City of Dunedin Selected for Tree Planting by the National Football League
Saturday, January 17, 2009 at Weaver Park, Dunedin, Florida
DUNEDIN - The City of Dunedin has been selected by the National Football League to plant 86 trees to help offset the carbon footprint of Super Bowl XLII in Tampa on Feb. 1 2009. The Tree Planting will take place on Saturday, January 17 (Florida Arbor Day) at 10 a.m. in Weaver Park, the City’s newest park located along the Pinellas Trail on Bayshore Boulevard.
Through the NFL’s partnership with the State of Florida’s Division of Forestry, a $4000 matching grant has been dedicated to the City of Dunedin to plant the 86 trees. The City’s grant match will be coordinating the volunteer labor to plant the trees, purchasing 43 of the trees, mulching and the setting up of a drip irrigation system.

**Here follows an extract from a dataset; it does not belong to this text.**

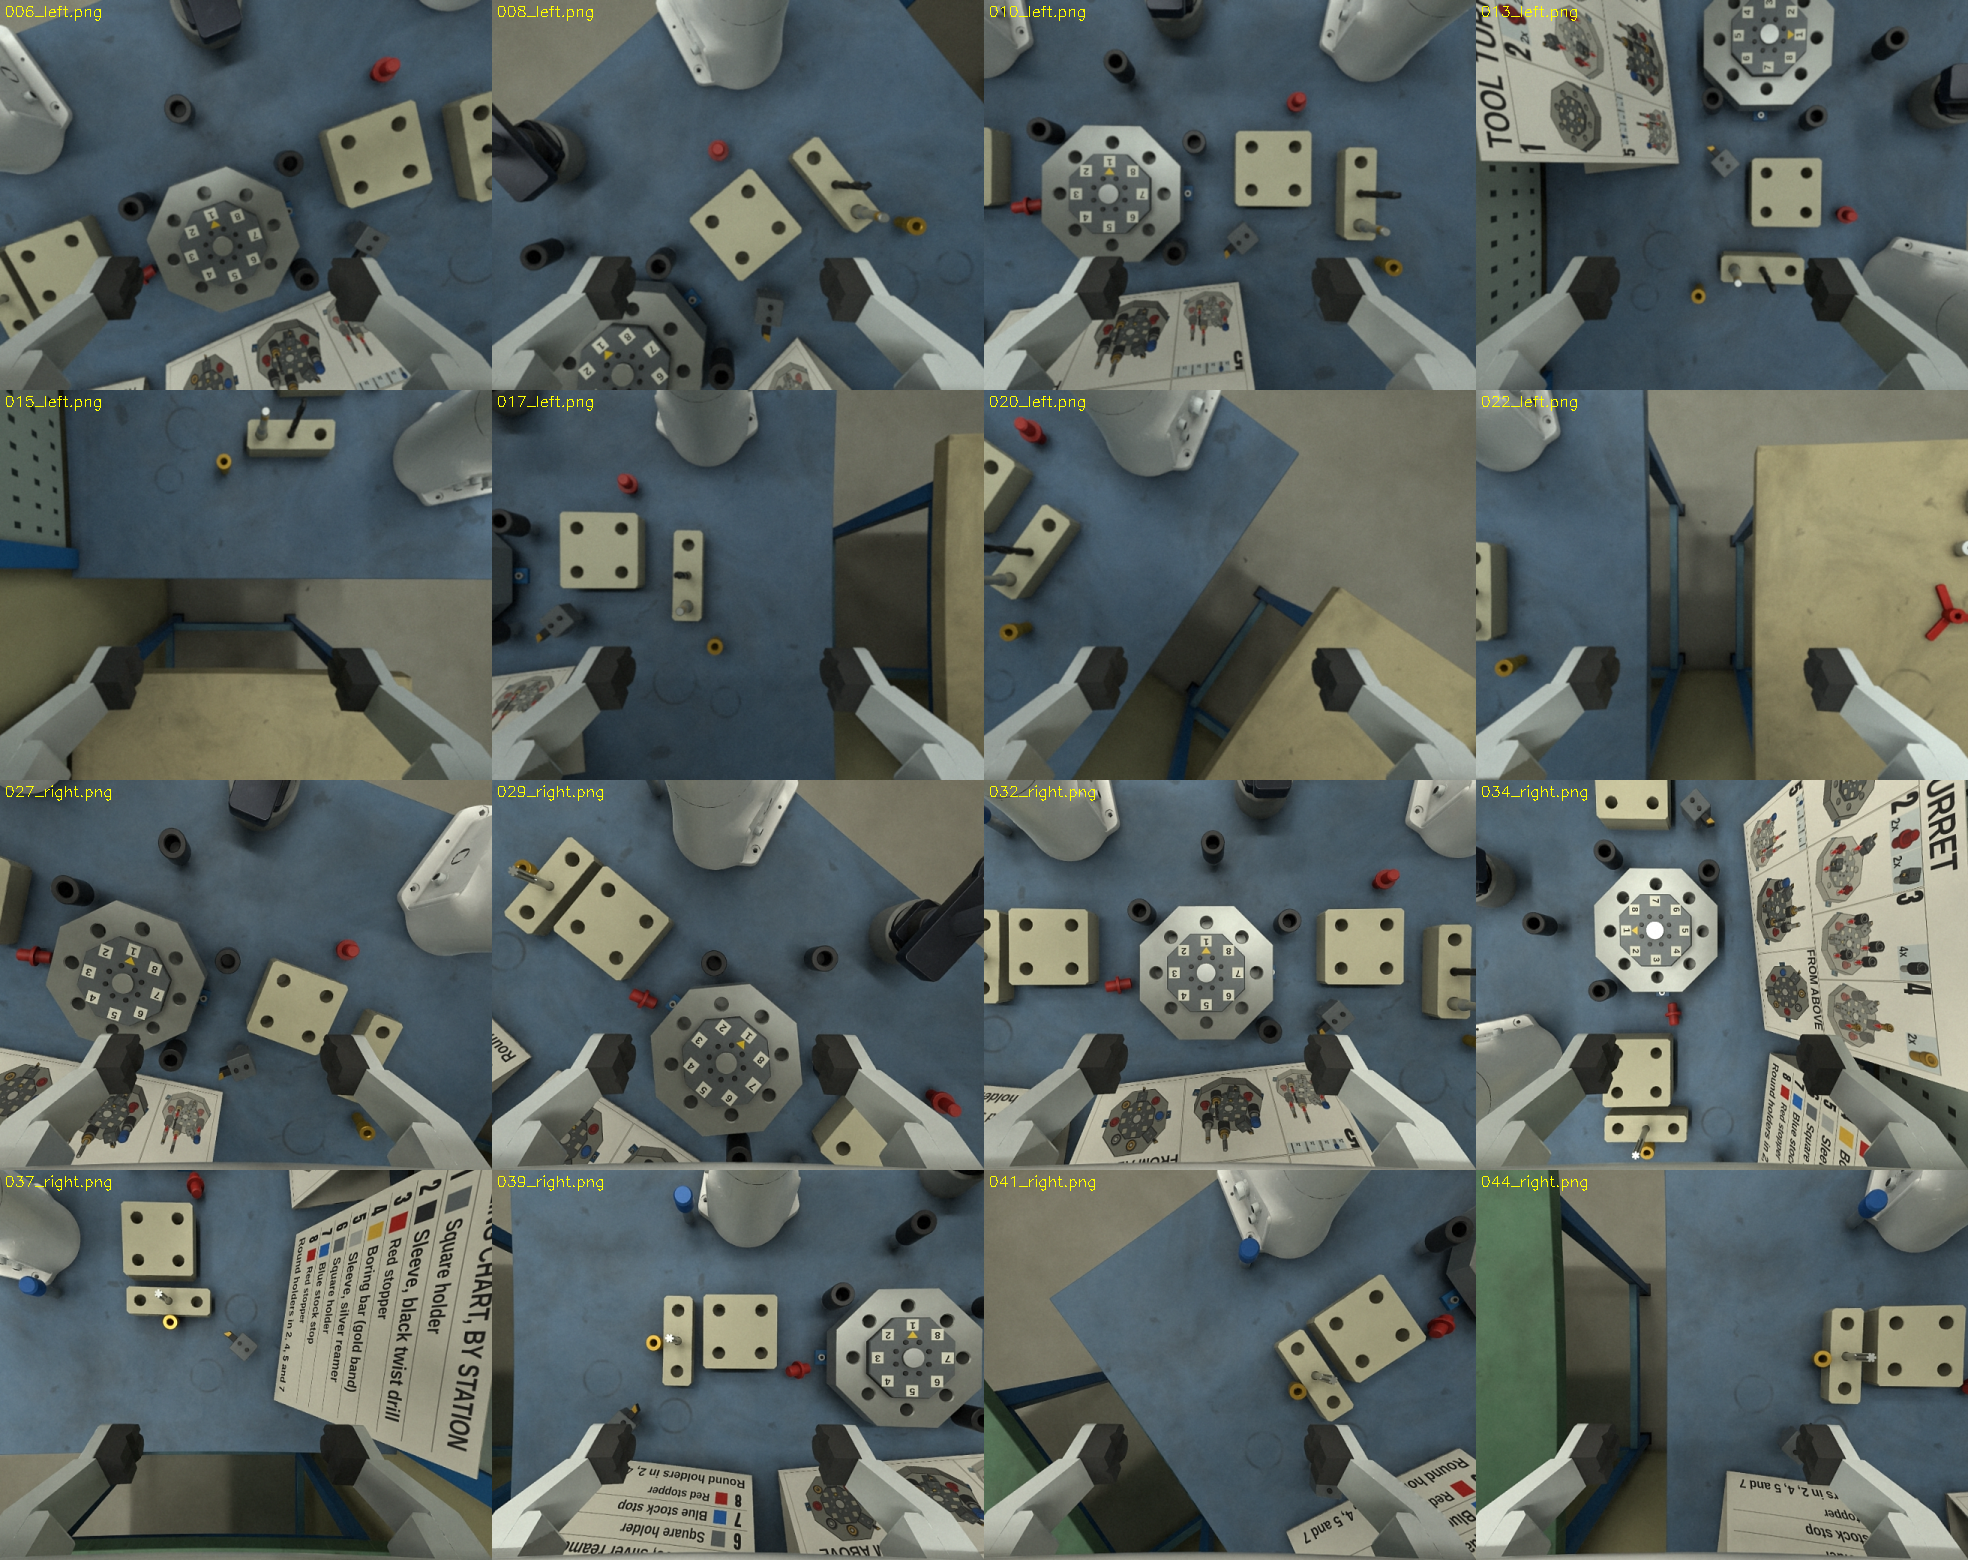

The goal of this acclaimed program is to help offset the greenhouse gases produced by the Super Bowl game and the week-long events associated with the game. Scientists from the U.S. Department of Energy have calculated that over 500 tons of green house gases are produced by the event. Through an arrangement with the US Forest Service, the State of Florida Division of Forestry and the owners of individual planting sites, a long term monitoring program will be put in place to track the actual environmental impact of the trees over time. These figures will be made available on an annual basis and will include all Super Bowl tree projects done since the beginning of this initiative five years ago.
This tree planting is part of the overall “greening” of the Super Bowl done by the NFL in partnership with the Tampa Bay Super Bowl Host Committee with funding provided by the US Forest Service, Home Depot, and the State of Florida Division of Forestry.
There will also be an archaeological dig and display by the Florida Public Archaeology Network and the Gulf Coast Archeological Society. The Weaver Park property was known to be a part of the Dunedin Mound. The dig will search areas on the property that need to be preserved because of past Native American activity.